5. Un evento scioccante giunse a confermare questa visione spingendoci a fare della nostra intuizione un vero teorema politico: la rivolta zapatista del 1994 —tanto più significativa in quanto andava in direzione contraria alla capitolazione all’imperialismo implicita negli “Accordi di Oslo” coi quali l’O.L.P. accettava un negoziato a perdere con l’entità sionista. Alle interpretazioni di quella insurrezione che andavano per la maggiore (quella ostile la liquidò come una senile recrudescenza terzomondista, quella apologetica fece sua la rappresentazione iperbolica che ne diede il subcomandante Marcos), noi opponemmo che quella sollevazione era anzitutto una diagnosi della globalizzazione, una denuncia del carattere imperialistico di quest’ultima, uno iato che annunciava e confermava che il tritacarne liberista globale faceva delle “periferie” del sistema il fronte principale di battaglia. Che non si trattava dunque di una tardiva replica delle vecchie lotte di liberazione ma della lieta novella della rinascita in forme nuove ma non meno radicali della lotta antimperialista. Che la ritirata strategica delle forze rivoluzionarie, iniziata alla fine degli anni ’70, non era certo conclusa ma si imbatteva in un tornante storico. A questa analisi facevamo poi seguire un terzo dirimente dato: che la funzione delle forze rivoluzionarie occidentali non poteva, per un intero periodo storico, che essere ausiliaria, di supporto da dietro le linee alle trincee più avanzate.

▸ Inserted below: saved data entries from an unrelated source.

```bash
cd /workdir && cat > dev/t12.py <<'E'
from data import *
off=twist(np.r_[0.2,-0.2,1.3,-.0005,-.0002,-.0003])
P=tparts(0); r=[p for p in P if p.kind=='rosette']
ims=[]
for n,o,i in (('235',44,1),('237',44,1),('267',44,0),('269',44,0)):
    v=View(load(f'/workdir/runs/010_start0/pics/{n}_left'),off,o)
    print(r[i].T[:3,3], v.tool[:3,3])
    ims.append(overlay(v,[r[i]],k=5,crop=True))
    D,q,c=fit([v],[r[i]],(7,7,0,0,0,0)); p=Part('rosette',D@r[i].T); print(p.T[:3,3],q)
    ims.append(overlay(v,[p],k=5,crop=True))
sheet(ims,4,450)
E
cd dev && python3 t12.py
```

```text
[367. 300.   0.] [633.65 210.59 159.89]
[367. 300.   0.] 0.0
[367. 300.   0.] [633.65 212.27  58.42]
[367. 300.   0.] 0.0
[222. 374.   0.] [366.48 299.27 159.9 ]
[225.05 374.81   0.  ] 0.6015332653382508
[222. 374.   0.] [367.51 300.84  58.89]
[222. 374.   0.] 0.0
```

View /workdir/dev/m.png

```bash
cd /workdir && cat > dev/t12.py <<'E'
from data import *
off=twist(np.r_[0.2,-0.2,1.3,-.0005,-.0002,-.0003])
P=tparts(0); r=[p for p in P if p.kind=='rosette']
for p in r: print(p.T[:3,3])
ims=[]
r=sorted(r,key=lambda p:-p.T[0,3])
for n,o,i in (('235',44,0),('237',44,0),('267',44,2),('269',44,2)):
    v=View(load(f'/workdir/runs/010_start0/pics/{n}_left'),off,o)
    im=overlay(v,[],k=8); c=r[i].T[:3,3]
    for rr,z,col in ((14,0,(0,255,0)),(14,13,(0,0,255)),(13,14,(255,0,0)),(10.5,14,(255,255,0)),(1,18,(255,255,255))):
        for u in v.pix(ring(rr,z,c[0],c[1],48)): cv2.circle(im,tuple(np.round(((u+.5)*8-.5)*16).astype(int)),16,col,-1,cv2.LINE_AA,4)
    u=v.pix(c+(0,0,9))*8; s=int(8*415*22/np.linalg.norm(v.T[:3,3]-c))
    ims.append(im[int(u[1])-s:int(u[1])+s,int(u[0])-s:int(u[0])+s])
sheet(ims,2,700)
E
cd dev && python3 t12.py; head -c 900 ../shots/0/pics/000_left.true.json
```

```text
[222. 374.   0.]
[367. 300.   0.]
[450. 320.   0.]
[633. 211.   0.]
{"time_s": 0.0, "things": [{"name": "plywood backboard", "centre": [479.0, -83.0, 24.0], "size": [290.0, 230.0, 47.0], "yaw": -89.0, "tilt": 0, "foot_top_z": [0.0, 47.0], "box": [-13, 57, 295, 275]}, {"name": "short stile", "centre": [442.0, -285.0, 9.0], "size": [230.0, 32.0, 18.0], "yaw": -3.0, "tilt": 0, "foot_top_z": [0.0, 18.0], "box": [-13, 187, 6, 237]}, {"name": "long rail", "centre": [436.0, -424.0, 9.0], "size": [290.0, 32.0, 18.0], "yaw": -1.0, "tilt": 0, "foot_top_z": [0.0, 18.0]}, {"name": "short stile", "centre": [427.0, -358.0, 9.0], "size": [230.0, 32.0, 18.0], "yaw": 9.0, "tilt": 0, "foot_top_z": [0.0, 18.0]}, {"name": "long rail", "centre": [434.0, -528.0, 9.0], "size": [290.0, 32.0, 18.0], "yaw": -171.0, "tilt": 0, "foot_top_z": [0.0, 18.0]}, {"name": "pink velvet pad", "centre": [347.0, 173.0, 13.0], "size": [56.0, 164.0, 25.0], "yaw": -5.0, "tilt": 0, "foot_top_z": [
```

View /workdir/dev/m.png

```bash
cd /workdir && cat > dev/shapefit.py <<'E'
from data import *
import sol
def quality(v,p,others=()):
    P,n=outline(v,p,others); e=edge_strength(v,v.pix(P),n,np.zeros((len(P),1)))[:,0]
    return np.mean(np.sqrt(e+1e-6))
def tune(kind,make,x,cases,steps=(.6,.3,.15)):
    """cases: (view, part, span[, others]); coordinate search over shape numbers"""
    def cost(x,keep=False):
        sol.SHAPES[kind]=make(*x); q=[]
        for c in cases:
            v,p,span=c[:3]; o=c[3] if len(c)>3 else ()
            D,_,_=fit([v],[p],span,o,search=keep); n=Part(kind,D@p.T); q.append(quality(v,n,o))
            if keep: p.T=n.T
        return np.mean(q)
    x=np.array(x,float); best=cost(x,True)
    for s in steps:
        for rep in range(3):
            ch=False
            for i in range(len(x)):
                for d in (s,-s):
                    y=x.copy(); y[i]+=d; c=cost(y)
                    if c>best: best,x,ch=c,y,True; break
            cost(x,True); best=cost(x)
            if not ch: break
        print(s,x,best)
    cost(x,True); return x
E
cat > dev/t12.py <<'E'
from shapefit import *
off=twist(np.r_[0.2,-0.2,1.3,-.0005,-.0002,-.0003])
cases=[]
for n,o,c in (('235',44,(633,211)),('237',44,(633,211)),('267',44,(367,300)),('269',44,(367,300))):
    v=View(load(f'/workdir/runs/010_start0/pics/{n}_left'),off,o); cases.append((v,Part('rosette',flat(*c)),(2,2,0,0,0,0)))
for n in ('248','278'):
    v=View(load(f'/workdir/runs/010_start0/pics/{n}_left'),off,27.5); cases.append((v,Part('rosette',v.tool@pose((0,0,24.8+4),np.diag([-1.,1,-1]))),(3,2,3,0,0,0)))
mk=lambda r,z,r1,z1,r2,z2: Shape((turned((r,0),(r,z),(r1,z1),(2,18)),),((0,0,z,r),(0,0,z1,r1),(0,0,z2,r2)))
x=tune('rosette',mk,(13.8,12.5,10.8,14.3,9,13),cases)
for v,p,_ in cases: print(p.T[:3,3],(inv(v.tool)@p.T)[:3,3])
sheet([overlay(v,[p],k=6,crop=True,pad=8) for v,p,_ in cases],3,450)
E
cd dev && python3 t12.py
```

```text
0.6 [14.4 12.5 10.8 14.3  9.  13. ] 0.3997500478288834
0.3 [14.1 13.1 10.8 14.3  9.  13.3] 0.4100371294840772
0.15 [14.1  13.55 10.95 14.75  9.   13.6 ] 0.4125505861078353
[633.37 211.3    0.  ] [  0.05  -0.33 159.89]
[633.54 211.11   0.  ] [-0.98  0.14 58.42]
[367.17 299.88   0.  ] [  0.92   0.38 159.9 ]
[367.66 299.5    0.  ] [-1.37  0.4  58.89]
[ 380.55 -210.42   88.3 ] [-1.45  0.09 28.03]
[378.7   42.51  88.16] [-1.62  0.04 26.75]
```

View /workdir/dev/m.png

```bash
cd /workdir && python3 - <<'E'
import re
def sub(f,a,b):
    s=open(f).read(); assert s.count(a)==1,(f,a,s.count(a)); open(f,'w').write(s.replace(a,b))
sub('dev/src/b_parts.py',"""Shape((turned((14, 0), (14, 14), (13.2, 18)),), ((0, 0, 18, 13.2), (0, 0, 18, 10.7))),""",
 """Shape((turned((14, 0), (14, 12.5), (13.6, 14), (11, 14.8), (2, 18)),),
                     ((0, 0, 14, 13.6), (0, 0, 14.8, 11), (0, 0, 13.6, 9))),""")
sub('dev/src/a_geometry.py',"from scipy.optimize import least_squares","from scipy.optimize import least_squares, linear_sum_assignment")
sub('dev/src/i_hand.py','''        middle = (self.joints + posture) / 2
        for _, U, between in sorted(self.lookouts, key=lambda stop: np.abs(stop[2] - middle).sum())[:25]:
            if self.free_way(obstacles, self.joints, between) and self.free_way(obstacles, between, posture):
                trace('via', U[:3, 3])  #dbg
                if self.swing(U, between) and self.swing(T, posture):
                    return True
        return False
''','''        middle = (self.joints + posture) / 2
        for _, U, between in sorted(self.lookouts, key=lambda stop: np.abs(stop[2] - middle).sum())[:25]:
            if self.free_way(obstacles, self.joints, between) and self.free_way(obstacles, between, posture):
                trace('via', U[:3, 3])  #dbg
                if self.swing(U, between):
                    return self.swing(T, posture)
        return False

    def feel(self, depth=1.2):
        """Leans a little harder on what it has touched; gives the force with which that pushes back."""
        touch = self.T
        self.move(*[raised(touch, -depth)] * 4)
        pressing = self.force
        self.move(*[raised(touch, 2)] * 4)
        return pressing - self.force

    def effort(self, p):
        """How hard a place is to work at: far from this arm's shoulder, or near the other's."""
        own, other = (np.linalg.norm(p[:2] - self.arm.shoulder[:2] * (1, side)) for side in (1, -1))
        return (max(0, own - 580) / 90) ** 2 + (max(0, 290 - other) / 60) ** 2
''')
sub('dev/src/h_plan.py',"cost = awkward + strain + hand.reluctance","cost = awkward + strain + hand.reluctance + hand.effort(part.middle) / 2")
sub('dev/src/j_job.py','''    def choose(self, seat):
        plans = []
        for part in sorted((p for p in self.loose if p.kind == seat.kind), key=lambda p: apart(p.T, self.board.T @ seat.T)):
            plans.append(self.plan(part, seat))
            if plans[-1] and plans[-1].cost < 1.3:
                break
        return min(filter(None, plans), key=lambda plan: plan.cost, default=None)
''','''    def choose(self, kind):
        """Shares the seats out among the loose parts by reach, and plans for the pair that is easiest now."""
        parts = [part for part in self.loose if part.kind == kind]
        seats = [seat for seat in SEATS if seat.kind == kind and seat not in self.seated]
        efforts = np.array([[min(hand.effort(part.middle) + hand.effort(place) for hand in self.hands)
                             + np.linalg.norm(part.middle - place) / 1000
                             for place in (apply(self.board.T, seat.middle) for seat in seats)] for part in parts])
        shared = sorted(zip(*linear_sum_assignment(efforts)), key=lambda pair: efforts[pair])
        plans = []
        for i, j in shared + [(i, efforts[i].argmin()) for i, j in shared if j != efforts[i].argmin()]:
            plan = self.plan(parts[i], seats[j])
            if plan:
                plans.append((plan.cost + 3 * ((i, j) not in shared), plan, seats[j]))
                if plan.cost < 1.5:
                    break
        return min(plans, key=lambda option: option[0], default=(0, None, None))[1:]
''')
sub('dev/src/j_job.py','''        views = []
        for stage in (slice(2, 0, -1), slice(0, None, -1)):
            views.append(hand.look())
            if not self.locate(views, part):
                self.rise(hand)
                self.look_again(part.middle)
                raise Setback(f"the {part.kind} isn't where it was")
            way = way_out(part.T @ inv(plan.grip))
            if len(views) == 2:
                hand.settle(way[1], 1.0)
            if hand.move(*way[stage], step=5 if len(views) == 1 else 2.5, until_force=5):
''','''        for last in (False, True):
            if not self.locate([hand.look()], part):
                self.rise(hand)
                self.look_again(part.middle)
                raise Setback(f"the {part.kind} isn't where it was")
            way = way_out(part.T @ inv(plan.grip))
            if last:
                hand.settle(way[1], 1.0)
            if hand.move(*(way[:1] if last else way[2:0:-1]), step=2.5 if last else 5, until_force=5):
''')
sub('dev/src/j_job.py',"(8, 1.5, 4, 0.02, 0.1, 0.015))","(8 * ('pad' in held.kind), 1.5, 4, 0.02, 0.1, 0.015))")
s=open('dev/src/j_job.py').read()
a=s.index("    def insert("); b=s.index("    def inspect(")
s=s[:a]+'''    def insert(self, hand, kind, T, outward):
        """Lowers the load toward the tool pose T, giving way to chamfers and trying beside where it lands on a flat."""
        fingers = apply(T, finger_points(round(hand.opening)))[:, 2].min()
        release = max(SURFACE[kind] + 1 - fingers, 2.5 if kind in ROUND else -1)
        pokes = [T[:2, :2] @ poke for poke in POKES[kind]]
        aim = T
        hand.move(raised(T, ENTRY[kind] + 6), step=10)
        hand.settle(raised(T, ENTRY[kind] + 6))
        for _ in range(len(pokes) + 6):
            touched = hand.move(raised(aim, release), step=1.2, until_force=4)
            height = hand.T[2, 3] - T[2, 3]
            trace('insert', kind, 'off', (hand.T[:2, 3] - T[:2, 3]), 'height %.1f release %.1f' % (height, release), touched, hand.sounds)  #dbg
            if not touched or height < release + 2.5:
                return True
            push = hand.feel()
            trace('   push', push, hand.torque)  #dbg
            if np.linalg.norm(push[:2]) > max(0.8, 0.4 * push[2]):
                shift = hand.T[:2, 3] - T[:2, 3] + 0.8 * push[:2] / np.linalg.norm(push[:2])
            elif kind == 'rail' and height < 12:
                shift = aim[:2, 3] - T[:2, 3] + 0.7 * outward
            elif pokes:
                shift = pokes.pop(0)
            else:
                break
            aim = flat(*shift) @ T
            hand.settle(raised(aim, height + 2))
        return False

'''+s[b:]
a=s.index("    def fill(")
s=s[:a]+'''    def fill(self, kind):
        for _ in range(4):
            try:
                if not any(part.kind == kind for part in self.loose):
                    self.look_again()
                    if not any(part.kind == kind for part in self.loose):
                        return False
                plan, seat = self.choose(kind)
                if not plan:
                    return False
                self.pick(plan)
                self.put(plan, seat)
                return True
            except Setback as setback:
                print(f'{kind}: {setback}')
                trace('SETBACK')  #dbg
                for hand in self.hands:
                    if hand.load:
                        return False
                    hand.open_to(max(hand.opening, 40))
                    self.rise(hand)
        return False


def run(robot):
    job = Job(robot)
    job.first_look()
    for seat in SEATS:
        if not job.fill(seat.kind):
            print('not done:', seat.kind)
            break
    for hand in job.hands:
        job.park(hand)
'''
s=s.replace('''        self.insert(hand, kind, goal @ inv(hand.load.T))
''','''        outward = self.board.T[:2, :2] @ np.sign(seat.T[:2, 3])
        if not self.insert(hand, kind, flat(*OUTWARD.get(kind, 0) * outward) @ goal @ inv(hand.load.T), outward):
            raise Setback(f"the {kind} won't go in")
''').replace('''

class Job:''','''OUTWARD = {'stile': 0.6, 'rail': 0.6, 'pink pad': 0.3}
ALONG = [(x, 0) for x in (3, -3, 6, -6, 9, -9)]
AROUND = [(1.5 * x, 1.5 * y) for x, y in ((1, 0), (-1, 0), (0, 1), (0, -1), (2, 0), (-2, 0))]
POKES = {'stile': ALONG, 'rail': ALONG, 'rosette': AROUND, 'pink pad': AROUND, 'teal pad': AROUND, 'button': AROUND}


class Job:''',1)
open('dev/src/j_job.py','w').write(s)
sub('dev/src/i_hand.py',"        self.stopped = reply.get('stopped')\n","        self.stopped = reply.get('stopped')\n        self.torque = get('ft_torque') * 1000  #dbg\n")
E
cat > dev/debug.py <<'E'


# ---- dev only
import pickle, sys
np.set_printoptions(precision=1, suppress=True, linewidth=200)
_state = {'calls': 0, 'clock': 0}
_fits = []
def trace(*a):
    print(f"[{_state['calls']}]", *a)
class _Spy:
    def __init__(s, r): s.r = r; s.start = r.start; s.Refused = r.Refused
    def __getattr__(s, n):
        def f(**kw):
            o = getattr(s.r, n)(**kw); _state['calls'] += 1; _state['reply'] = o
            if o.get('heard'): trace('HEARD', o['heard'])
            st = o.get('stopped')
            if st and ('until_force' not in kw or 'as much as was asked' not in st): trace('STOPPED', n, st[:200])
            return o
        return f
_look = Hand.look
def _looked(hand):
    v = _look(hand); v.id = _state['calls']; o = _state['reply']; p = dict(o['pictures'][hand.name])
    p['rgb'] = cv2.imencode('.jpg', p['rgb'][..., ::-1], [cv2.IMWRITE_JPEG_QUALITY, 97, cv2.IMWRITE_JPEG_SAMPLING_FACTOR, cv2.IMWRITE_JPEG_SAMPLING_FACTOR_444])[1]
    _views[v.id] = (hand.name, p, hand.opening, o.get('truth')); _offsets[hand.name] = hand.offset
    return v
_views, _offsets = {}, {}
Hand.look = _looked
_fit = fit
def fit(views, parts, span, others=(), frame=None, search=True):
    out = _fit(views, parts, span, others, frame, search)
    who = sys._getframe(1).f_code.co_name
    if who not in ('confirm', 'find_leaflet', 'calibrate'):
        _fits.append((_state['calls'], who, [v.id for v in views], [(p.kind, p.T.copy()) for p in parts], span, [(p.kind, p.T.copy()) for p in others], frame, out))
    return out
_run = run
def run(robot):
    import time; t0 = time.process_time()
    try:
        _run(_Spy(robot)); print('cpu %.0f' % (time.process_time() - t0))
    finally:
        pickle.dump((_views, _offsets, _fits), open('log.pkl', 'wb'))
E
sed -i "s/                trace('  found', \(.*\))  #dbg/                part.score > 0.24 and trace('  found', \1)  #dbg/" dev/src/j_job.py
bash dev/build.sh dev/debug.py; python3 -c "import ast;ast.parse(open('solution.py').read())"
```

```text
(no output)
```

6. Chi abbia visto giusto apparve subito chiaro. La seconda metà degli anni ’90, mentre in Occidente regnò una mortifera pace sociale, fu segnata dalla comparsa di un’ondata gigantesca di lotte popolari, di rivolte e sommosse che squassarono il Sud del mondo, fino alla seconda eroica Intifada in Palestina.
La forza della nostra tesi non stava però solo nel suo realismo analitico, consisteva nel fatto che negava l’avvento di una lunga pace mondiale, che anzi sottolineava come dominante la tendenza al conflitto e alla guerra, che indicava con precisione i principali fattori di contrasto e le forze che tendevano a rappresentarli. Che essa segnalava la funzione ausiliaria degli anticapitalisti nei paesi imperialisti non come passeggera, ma come duratura, la stella polare di una lunga marcia.

… e i suoi punti deboli

7. Ma questa terza posizione aveva una triplice debolezza la quale spiega perché non avremmo potuto conoscere una crescita davvero consistente. Ridava senso storico alla lotta antagonista ma non possedeva la potenza escatologica identitaria che ebbe l’ideale della rivoluzione comunista. Forniva una speranza, ma essa era debole rispetto alla fulgida certezza di un futuro socialista del periodo precedente. Offriva una risposta strategica al dilemma di come uscire dall’impasse, ma questa risposta non godeva della pervasiva efficacia universalistica dei messaggi di liberazione sociale sorti nel secolo decimonono.
[Quando dici ad un militante occidentale —cresciuto con l’idea che l’Europa sia faro di civiltà e imperituro punto focale della lotta rivoluzionaria— che quel centro non c’è più, quando lo collochi sul retroscena, è come se lo privassi della sua ragion d’essere. Questa debolezza del nostro discorso risulterà poi raddoppiata dal fatto che tra le varie Resistenze proprio quella islamica risulterà quella trainante e dirompente. Trainante per la sua capacità offensiva, dirompente proprio per la sua straordinaria capacità identitaria —radicalmente indigesta per gli ambienti rivoluzionari occidentali impregnati fino al midollo di un secolarismo irriducibile].